The influential philosopher Michel Foucault broadens the scope of Goffman’s sociological analysis by showing that power in modern society is exerted less through the channels of regulation and prohibition than through those of normalization and rehabilitation. Foucault’s critique of normalization derives, in part, from the work of French medical historian Georges Canguilhem, whose study The Normal and the Pathological (1978) demonstrated that illness is routinely yet erroneously understood in terms of its departure from biophysical norms. Canguilhem’s point was that significant variations from what is statistically normal for a population need not imply pathology. Only when mathematical norms get conflated with evaluative norms do such variations indicate sickness. This distinction between statistical and evaluative norms, which has been indispensable for the strand of queer theory developed by Warner, is also highly relevant for disability studies. In both queer theory and disability theory, the demystification of social categories as well as medical metrics helps to highlight the ways in which illness, health, and normality are constructed.
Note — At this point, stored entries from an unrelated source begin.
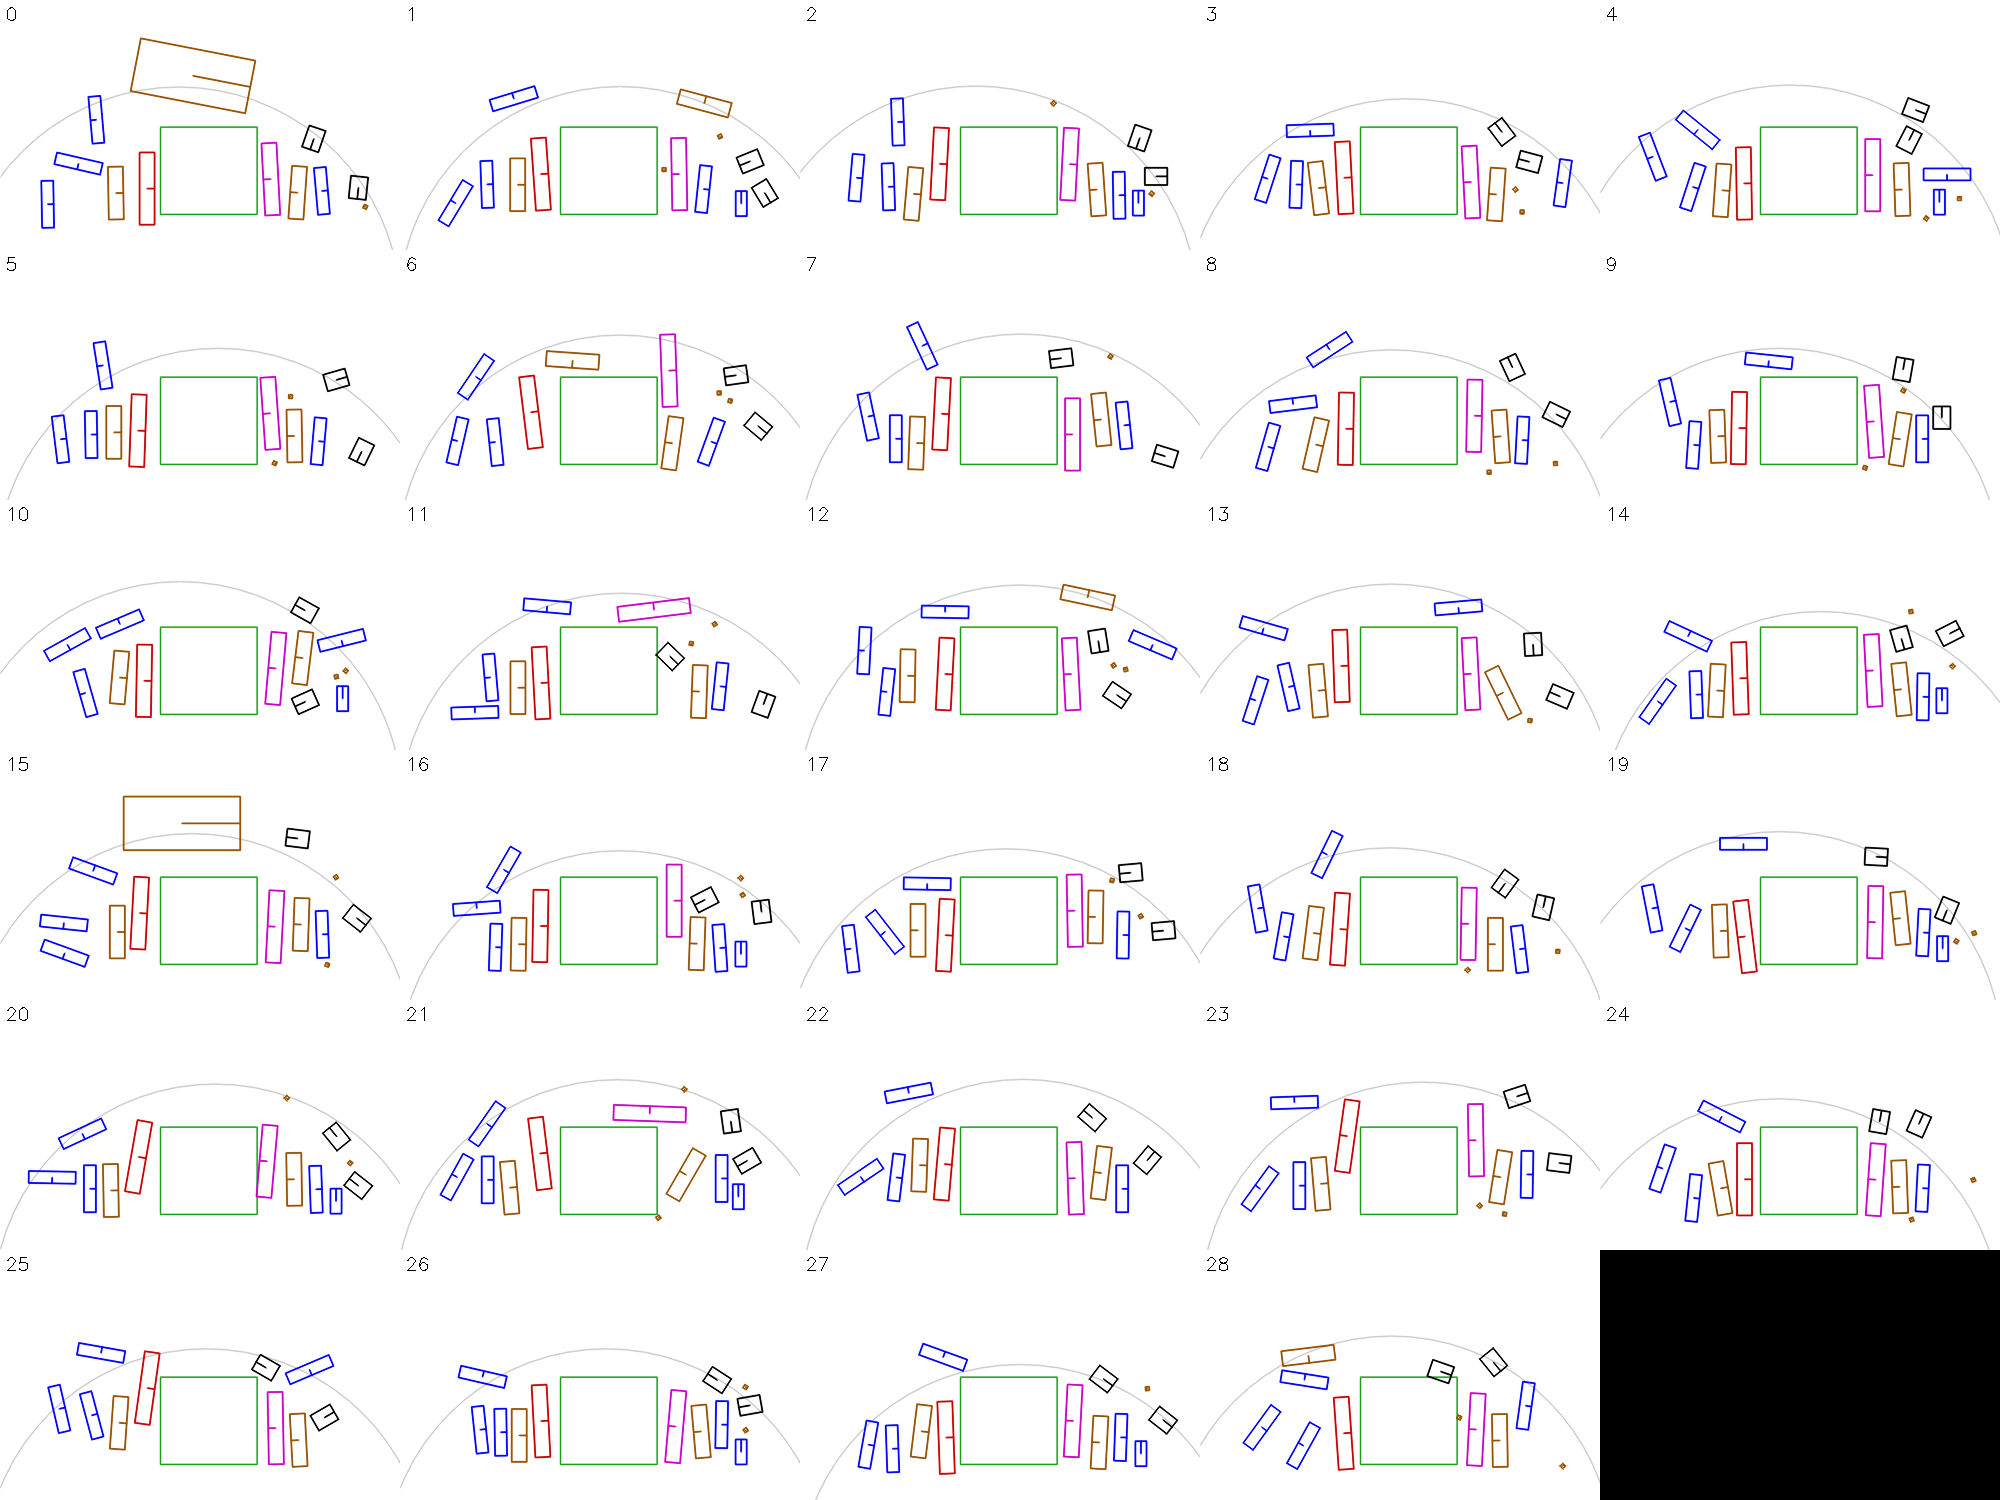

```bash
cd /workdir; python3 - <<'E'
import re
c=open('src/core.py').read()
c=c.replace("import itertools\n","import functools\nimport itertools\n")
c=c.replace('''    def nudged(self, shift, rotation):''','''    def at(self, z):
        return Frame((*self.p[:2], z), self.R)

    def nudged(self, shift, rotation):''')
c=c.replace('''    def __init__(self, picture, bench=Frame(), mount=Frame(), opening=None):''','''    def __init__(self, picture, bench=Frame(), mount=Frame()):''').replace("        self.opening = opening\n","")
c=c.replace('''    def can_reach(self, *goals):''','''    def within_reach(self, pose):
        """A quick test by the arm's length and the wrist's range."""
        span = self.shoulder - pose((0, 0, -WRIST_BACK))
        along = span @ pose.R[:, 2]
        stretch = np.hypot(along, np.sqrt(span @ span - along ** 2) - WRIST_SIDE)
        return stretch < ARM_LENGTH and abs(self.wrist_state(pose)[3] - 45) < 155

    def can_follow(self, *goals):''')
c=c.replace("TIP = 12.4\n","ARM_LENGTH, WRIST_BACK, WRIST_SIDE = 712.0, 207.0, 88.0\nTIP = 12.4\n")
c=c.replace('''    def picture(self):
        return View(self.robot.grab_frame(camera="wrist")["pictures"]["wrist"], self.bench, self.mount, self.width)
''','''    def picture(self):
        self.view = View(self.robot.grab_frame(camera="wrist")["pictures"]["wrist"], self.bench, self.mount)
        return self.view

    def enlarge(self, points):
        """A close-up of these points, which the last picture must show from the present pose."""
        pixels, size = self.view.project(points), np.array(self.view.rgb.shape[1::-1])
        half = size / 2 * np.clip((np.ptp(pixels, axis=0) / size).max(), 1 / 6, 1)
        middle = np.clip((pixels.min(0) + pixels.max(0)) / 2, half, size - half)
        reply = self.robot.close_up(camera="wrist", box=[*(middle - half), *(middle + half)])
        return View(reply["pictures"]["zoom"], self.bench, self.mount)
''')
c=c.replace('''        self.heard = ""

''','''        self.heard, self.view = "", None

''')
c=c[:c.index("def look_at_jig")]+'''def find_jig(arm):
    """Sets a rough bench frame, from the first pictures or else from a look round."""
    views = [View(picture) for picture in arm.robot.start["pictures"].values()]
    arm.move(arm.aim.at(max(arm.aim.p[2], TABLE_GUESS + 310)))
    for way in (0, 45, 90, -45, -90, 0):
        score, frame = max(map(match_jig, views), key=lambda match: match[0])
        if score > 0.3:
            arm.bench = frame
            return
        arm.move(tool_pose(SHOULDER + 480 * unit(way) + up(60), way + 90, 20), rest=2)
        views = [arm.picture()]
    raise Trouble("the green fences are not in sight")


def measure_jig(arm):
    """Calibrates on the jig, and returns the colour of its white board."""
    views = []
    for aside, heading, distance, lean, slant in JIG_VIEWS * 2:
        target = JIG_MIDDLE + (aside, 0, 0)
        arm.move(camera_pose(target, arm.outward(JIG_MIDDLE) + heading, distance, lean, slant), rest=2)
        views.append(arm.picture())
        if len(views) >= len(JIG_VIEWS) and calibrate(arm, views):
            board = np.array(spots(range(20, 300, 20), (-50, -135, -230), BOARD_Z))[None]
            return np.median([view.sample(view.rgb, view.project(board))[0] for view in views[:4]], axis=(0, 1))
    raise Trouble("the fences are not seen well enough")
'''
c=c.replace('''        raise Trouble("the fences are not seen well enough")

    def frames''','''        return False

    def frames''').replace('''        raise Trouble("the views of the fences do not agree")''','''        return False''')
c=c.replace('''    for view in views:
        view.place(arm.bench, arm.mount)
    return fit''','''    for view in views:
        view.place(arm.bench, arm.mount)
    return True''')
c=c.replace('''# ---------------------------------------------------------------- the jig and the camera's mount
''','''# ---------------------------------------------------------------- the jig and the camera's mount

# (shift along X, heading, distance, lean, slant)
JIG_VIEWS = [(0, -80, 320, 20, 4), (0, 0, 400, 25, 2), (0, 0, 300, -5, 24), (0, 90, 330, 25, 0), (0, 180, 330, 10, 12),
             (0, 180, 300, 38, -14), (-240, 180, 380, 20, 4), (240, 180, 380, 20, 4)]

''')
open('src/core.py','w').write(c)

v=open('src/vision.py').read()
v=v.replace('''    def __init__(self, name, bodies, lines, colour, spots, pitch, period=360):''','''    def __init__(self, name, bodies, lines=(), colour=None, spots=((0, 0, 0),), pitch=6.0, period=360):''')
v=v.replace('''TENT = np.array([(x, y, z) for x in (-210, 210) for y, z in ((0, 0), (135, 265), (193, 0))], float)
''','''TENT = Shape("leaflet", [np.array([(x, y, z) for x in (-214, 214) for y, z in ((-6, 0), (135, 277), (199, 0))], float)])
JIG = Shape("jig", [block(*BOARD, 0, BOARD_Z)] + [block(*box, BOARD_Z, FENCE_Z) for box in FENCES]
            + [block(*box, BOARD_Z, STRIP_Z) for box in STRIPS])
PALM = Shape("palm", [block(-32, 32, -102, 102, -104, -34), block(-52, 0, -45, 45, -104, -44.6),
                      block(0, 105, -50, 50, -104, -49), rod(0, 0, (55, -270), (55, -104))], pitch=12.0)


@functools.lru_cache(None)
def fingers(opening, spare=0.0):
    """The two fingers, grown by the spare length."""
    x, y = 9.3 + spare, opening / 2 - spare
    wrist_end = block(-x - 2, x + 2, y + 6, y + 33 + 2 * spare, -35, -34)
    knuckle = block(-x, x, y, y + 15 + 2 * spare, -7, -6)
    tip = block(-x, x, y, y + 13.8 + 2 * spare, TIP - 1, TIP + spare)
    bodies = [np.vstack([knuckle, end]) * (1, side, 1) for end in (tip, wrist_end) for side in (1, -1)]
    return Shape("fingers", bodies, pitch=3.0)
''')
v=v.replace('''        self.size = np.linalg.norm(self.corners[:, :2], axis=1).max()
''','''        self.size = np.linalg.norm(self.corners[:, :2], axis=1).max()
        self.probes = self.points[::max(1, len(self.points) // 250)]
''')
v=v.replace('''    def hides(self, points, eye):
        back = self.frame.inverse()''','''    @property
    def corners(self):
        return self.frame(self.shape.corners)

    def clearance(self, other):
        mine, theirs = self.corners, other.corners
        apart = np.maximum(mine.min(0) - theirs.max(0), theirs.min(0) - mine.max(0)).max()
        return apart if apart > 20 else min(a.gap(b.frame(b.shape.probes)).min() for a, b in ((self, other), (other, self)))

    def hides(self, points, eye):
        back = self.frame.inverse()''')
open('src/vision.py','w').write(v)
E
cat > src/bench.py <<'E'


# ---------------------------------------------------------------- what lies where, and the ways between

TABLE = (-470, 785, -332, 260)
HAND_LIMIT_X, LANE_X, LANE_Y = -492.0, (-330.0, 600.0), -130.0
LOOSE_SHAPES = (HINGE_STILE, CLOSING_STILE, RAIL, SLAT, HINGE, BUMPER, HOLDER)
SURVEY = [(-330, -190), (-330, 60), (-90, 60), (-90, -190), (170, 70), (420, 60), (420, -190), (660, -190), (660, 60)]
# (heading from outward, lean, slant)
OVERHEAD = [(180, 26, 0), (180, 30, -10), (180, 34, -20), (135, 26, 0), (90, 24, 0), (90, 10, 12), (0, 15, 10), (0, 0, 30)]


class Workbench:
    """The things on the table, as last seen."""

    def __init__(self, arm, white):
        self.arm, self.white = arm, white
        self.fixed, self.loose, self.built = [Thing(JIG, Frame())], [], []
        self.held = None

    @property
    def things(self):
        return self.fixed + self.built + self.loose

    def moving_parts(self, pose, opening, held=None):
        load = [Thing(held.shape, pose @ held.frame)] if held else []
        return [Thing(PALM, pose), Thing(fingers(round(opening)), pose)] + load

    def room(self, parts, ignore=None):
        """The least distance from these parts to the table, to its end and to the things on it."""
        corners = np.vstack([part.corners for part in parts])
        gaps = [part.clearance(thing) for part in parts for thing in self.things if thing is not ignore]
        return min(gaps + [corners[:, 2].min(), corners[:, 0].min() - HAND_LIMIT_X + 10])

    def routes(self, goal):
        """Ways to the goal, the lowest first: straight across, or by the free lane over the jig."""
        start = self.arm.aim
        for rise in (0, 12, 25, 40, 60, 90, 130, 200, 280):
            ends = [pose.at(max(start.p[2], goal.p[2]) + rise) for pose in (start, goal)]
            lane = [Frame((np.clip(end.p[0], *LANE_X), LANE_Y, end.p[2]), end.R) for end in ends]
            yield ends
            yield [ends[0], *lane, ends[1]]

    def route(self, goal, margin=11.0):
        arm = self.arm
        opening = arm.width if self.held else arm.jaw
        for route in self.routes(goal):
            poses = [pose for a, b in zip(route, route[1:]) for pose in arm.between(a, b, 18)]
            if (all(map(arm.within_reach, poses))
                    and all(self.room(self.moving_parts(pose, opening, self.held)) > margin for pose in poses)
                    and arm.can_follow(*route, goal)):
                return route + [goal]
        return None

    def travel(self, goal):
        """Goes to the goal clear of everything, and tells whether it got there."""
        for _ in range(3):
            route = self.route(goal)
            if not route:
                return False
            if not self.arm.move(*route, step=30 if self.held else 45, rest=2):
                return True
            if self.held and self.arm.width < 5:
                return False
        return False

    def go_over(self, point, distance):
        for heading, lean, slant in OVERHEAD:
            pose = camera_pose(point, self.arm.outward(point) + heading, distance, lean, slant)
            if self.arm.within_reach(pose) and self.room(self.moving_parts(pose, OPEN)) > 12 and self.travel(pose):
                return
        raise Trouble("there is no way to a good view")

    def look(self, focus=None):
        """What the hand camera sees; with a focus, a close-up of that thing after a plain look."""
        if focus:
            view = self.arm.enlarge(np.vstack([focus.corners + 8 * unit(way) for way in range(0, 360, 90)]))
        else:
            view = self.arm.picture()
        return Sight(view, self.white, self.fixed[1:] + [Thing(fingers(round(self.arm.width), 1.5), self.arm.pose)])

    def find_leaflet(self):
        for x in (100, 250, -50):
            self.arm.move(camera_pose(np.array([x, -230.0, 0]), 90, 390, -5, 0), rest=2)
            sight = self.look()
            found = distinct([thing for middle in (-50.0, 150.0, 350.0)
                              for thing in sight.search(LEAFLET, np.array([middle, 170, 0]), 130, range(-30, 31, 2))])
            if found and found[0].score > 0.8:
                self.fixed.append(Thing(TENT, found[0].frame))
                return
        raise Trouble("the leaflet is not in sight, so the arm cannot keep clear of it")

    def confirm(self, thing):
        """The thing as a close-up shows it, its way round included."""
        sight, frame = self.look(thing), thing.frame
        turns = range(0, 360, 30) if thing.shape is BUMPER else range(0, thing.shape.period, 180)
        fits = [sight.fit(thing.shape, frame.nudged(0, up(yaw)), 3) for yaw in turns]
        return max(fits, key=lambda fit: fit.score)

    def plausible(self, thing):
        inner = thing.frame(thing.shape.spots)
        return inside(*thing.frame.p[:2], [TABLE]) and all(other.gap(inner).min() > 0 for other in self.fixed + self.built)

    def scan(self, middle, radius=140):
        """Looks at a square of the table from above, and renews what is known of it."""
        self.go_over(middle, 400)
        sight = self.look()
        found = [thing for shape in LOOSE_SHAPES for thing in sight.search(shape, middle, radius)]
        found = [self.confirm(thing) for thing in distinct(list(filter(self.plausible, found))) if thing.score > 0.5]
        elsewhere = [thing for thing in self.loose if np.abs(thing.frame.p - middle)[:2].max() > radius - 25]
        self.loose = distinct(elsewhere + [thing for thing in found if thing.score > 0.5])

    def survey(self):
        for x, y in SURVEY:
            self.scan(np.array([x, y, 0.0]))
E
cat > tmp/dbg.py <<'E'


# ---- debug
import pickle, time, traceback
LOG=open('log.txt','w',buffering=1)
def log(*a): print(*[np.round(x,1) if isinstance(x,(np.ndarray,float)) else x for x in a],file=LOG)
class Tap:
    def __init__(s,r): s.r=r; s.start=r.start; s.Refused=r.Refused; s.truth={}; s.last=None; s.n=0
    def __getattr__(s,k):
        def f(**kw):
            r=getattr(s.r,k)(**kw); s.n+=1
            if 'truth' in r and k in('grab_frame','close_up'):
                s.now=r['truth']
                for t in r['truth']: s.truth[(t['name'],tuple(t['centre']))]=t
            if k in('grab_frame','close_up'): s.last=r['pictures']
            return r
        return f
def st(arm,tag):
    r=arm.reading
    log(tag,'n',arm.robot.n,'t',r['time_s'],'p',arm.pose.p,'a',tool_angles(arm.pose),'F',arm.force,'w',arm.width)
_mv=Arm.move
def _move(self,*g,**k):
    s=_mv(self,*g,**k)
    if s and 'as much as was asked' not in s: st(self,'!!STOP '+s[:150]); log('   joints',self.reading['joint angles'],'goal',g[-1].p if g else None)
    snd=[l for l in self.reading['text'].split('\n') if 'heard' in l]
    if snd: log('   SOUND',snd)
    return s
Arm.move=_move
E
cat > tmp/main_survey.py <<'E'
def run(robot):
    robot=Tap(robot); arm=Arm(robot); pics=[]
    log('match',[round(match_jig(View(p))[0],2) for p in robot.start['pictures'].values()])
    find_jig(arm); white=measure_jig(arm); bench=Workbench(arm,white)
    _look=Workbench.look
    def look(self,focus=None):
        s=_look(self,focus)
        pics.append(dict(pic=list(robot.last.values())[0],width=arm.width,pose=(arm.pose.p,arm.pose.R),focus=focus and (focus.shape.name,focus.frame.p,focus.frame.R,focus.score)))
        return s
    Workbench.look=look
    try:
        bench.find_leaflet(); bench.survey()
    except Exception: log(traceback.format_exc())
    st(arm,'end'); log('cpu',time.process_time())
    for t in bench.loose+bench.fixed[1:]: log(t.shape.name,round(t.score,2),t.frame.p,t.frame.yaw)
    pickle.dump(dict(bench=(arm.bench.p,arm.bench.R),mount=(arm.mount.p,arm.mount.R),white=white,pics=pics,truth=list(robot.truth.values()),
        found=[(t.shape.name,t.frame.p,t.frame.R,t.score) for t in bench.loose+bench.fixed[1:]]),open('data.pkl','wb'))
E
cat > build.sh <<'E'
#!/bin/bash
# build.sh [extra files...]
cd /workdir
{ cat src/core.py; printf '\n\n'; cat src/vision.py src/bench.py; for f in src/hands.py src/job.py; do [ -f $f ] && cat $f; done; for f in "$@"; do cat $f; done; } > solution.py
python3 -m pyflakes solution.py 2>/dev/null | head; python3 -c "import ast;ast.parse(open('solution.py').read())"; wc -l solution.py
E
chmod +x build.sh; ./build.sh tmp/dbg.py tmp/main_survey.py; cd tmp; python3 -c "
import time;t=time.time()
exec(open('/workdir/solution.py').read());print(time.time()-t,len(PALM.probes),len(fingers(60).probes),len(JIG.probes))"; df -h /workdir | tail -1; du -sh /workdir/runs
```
Nowhere have social and medical norms intersected so powerfully as with the phenomenon of AIDS. As literary scholar Ellis Hanson has contended, “Queer theory itself may be said to have begun as disability studies, sparked as it was by activist energies around the AIDS crisis” (2011, 113). Queer politics grew out of the AIDS activism of the late 1980s, largely in order to insist that AIDS is not a disease of identity—that is, a disease pertaining only to pathologized social groups such as gay men or IV drug users. Among its many effects, the AIDS epidemic fostered a coalitional politics that cut across established lines of sexual, racial, and disabled identity, resulting in a specifically queer politics.
Disability studies may have catalyzed the origins of what scholars now think of as queer studies. But it is only once the two have been explicitly articulated relative to one another that the extent of their connection becomes clear. The connection enables literary scholar Anna Mollow to suggest that sex itself, in its effects on coherent selfhood, may be regarded as disabling. Drawing on a psychoanalytic strand of queer theory associated with Leo Bersani, Mollow argues that “disability” and “sex” represent “two names for the same self-rupturing force” (2012, 287). Here the connection between queer and disability stems not from social processes of normalization but from the impact of sexual intensity on bodily coherence. Mollow’s challenging hypothesis points toward a possible future for queer theory and disability studies by rethinking the extent of their mutual interdependence.